Airborne particles smuggle pollutants to far reaches of globe
21 Nov 2012
Pollution from fossil fuel burning and forest fires reaches all the way to the Arctic, even though it should decay long before it travels that far. Now, lab research can explain how pollution makes its lofty journey - rather than ride on the surface of airborne particles, pollutants snuggle inside, protected from the elements on the way. The results will help scientists improve atmospheric air-quality and pollution transport models.

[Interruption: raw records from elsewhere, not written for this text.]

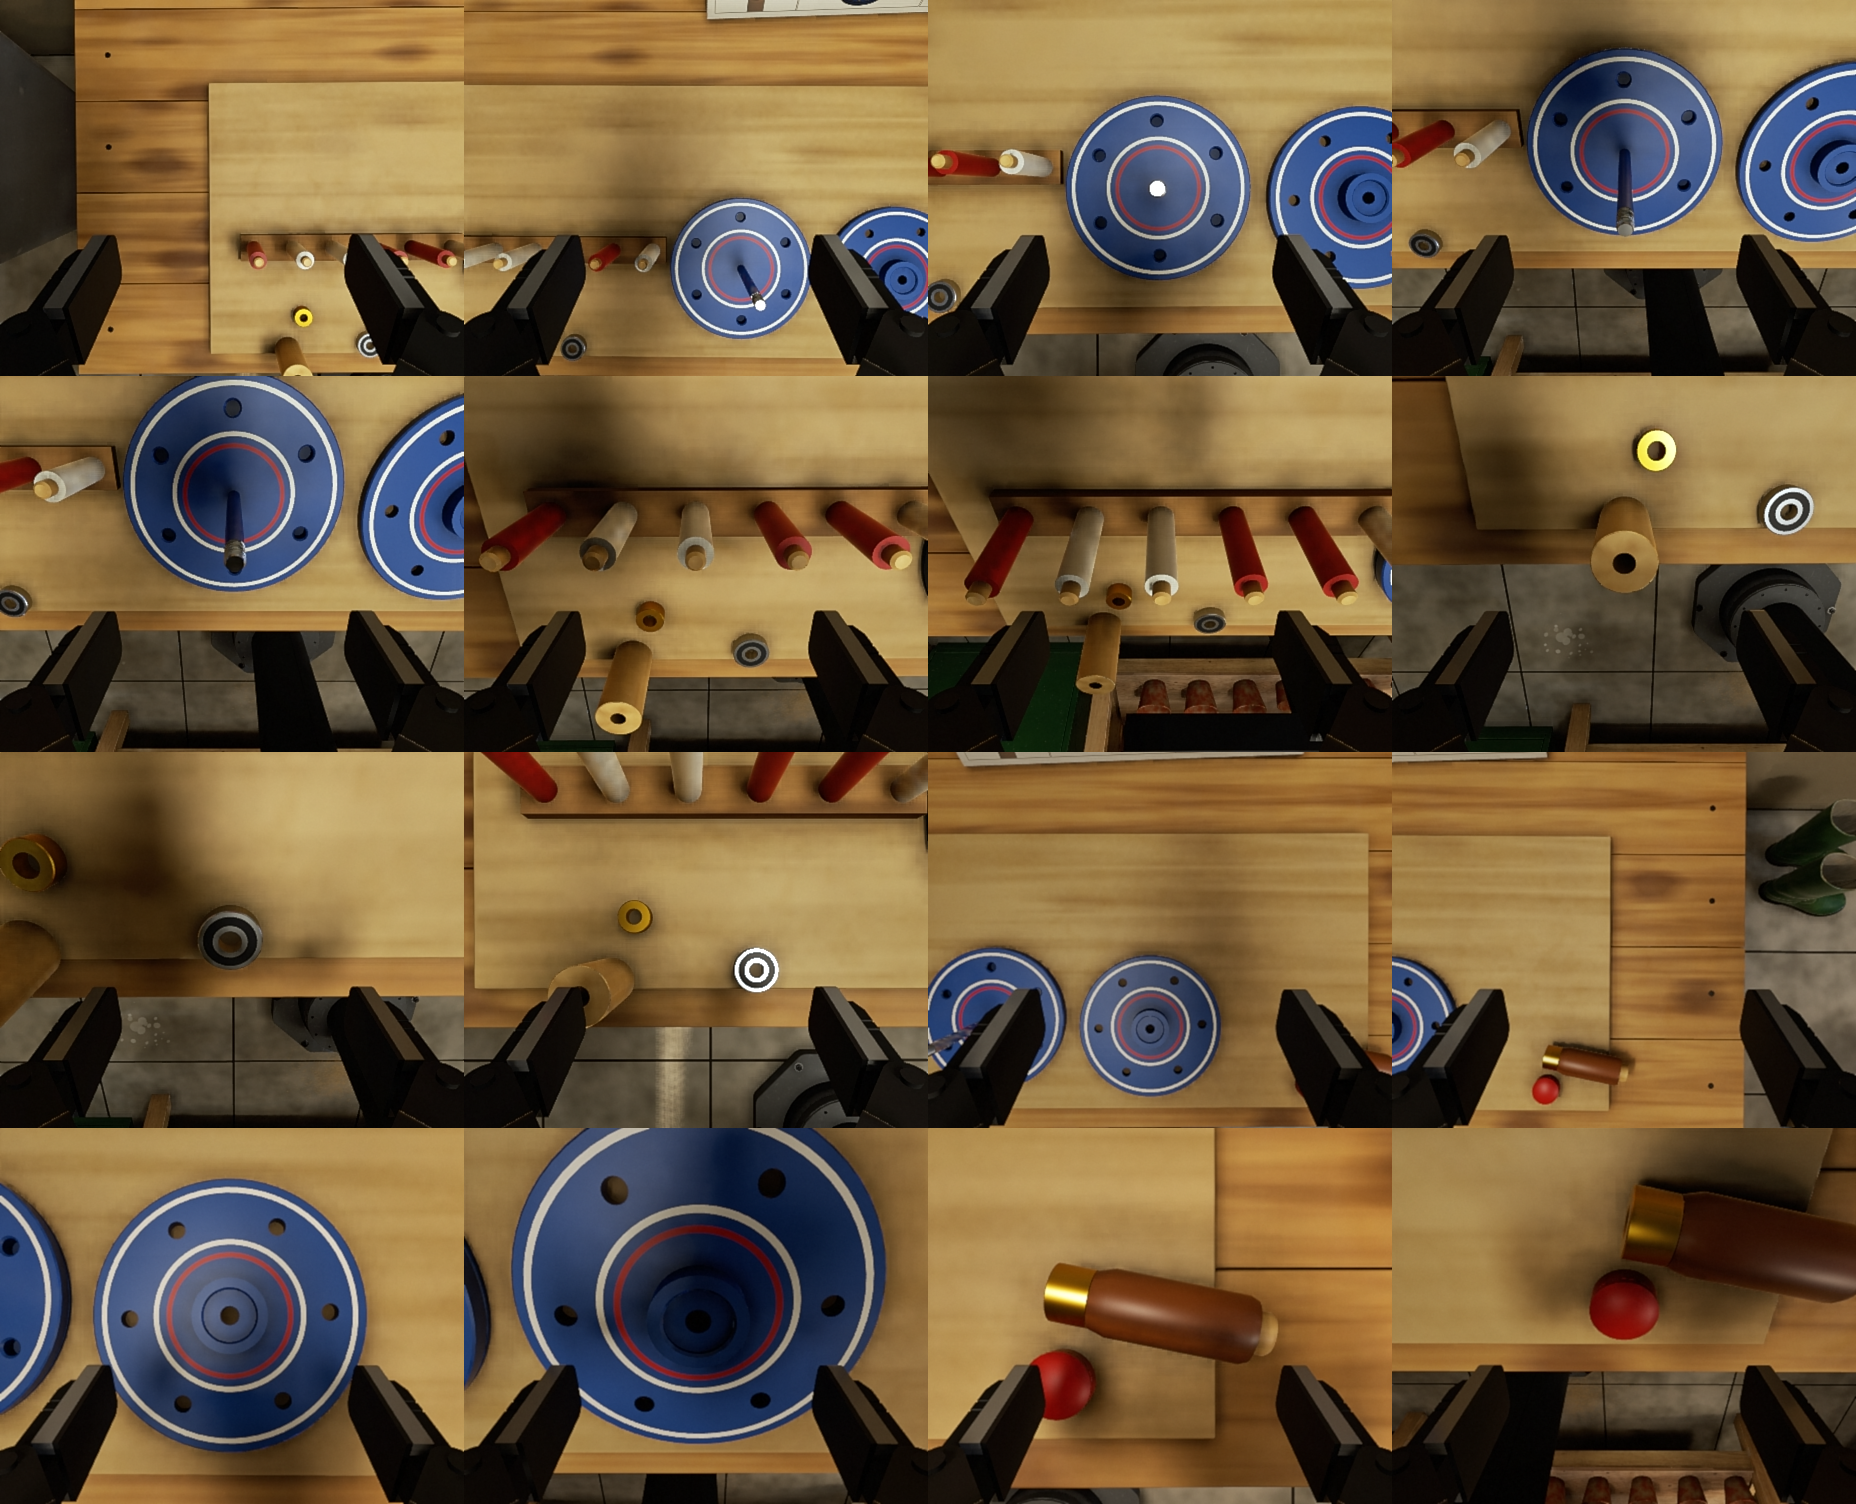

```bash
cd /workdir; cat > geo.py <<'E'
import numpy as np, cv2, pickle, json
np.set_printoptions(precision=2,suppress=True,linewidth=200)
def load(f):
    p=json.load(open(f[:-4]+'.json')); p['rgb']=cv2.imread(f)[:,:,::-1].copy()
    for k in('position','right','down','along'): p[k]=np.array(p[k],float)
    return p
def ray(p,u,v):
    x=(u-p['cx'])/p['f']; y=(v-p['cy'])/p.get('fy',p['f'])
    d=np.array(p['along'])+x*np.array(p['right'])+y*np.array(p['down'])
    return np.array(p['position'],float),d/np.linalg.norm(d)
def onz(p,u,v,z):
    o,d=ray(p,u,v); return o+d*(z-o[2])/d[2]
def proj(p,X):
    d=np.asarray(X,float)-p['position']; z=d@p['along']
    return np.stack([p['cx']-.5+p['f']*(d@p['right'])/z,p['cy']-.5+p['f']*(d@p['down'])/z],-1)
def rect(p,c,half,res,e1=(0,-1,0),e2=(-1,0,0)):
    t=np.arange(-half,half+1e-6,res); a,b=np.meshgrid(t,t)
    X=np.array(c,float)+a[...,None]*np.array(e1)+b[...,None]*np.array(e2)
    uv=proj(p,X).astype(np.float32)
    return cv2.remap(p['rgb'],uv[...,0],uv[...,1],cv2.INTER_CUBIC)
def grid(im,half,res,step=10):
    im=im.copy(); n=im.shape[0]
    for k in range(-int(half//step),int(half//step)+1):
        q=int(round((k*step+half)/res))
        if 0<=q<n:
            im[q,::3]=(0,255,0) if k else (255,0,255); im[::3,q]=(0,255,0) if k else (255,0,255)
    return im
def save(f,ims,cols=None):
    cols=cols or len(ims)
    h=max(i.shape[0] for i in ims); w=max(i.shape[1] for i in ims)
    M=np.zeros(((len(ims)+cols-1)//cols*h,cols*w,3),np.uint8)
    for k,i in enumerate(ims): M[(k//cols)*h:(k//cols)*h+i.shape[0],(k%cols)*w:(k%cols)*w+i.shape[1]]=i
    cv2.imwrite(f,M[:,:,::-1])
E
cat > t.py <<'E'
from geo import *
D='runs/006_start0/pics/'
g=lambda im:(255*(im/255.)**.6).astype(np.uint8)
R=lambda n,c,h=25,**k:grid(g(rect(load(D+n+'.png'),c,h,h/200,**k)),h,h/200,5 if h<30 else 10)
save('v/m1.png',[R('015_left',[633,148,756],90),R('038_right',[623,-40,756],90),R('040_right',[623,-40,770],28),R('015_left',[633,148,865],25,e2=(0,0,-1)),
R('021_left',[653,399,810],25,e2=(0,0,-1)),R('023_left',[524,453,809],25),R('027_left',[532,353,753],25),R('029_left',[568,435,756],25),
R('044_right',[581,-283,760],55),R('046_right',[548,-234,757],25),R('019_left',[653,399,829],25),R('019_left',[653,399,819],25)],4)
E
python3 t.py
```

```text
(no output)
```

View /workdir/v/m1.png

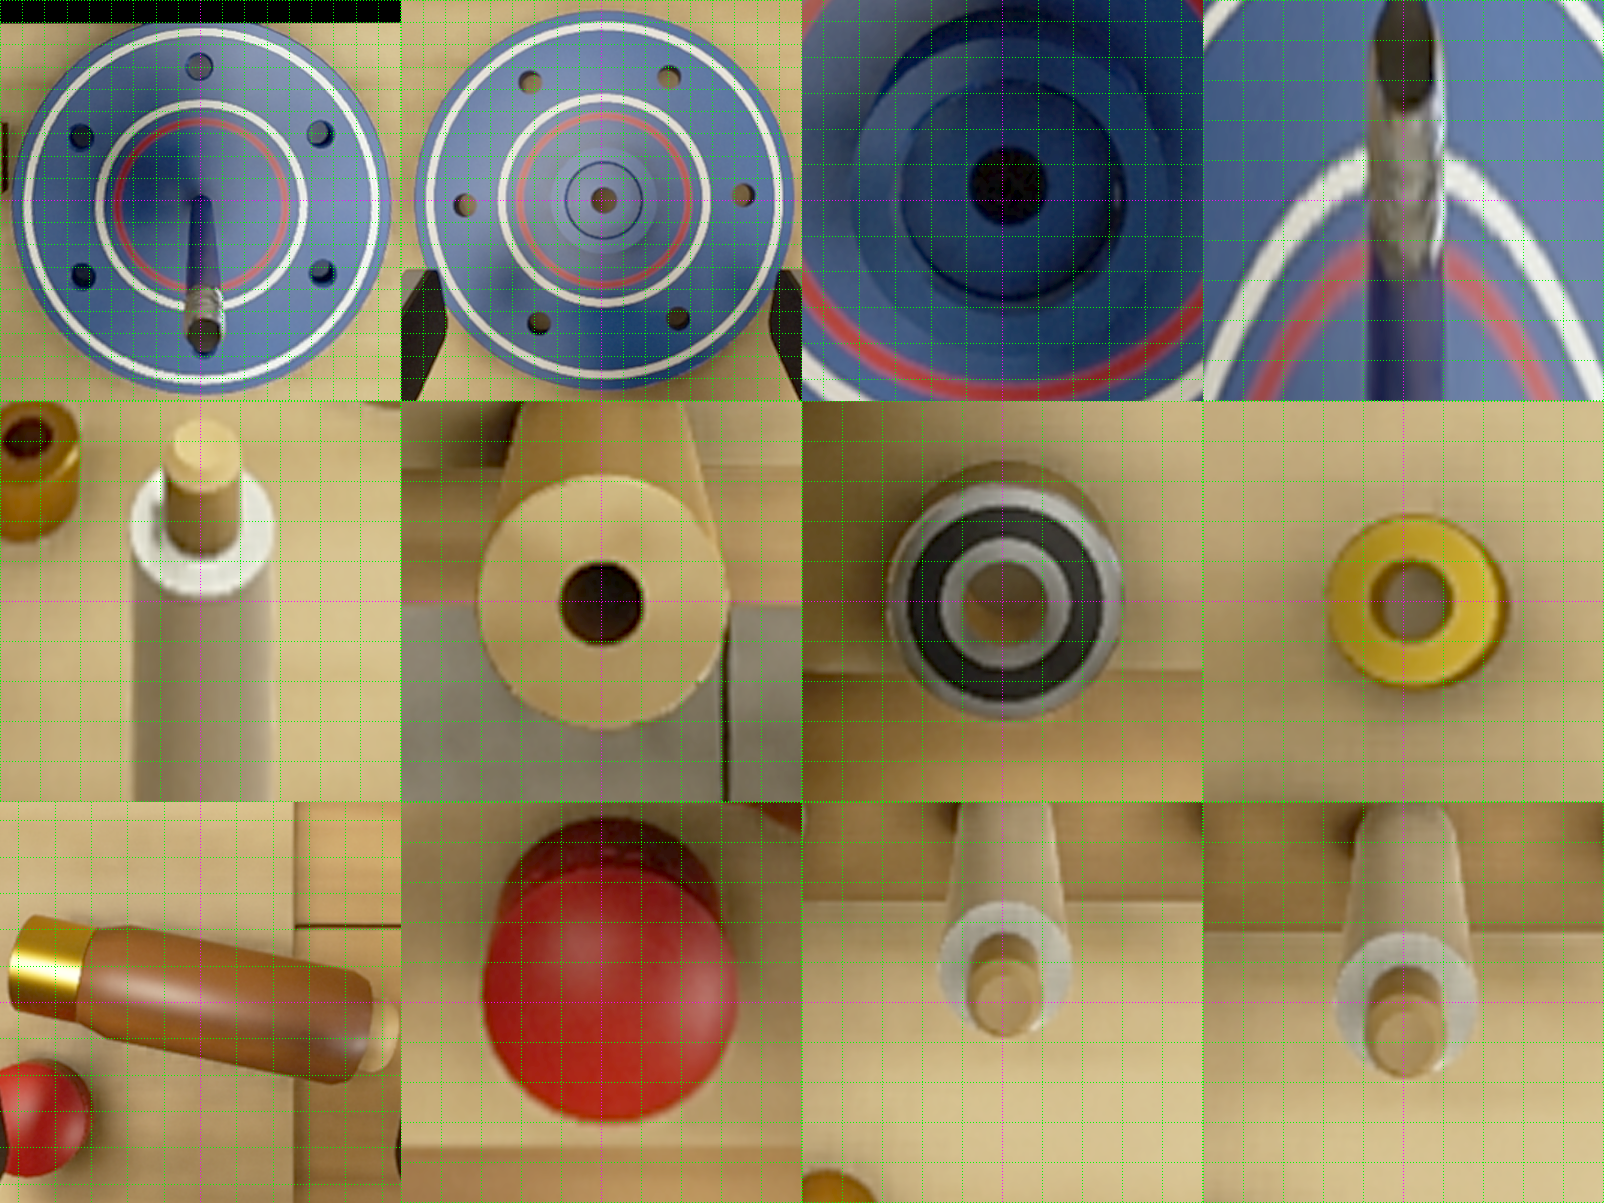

Alla Zelenyuk developed SPLAT II, which allows scientists to characterize millions of tiny particles one by one. SPLAT II provided the data needed to determine what's happening to the airborne particles over their lifetimes. |
The results also show that the particles that envelop pollutants also benefit from this arrangement. The new study in Environmental Science & Technology shows that the airborne particles, made from natural molecules mostly given off by live or burning plants, last longer with a touch of pollutant packed inside.
The pollutants are known as polycyclic aromatic hydrocarbons, or PAHs, and are regulated by environmental agencies due to their toxicity.
"What we've learned through fundamental studies on model systems in the lab has very important implications for long-range transport of pollutants in the real world," said physical chemist Alla Zelenyuk of the Department of Energy's Pacific Northwest National Laboratory. "In this study, we propose a new explanation for how PAHs get transported so far, by demonstrating that airborne particles become a protective vessel for PAH transport."
Floating in the air and invisible to the eye, airborne particles known as secondary organic aerosols live and die. Born from carbon-based molecules given off by trees, vegetation, and fossil fuel burning, these airborne SOA particles travel the currents and contribute to cloud formation. Along for the ride are pollutants, the PAHs, that have long been thought to coat the particles on their surface.
For decades, atmospheric scientists have been trying to explain how atmospheric particles manage to transport harmful pollutants to pristine environments thousands of miles away from their starting point. The particles collected in areas such as the Arctic also pack higher concentrations of pollutants than scientists' computer models predict.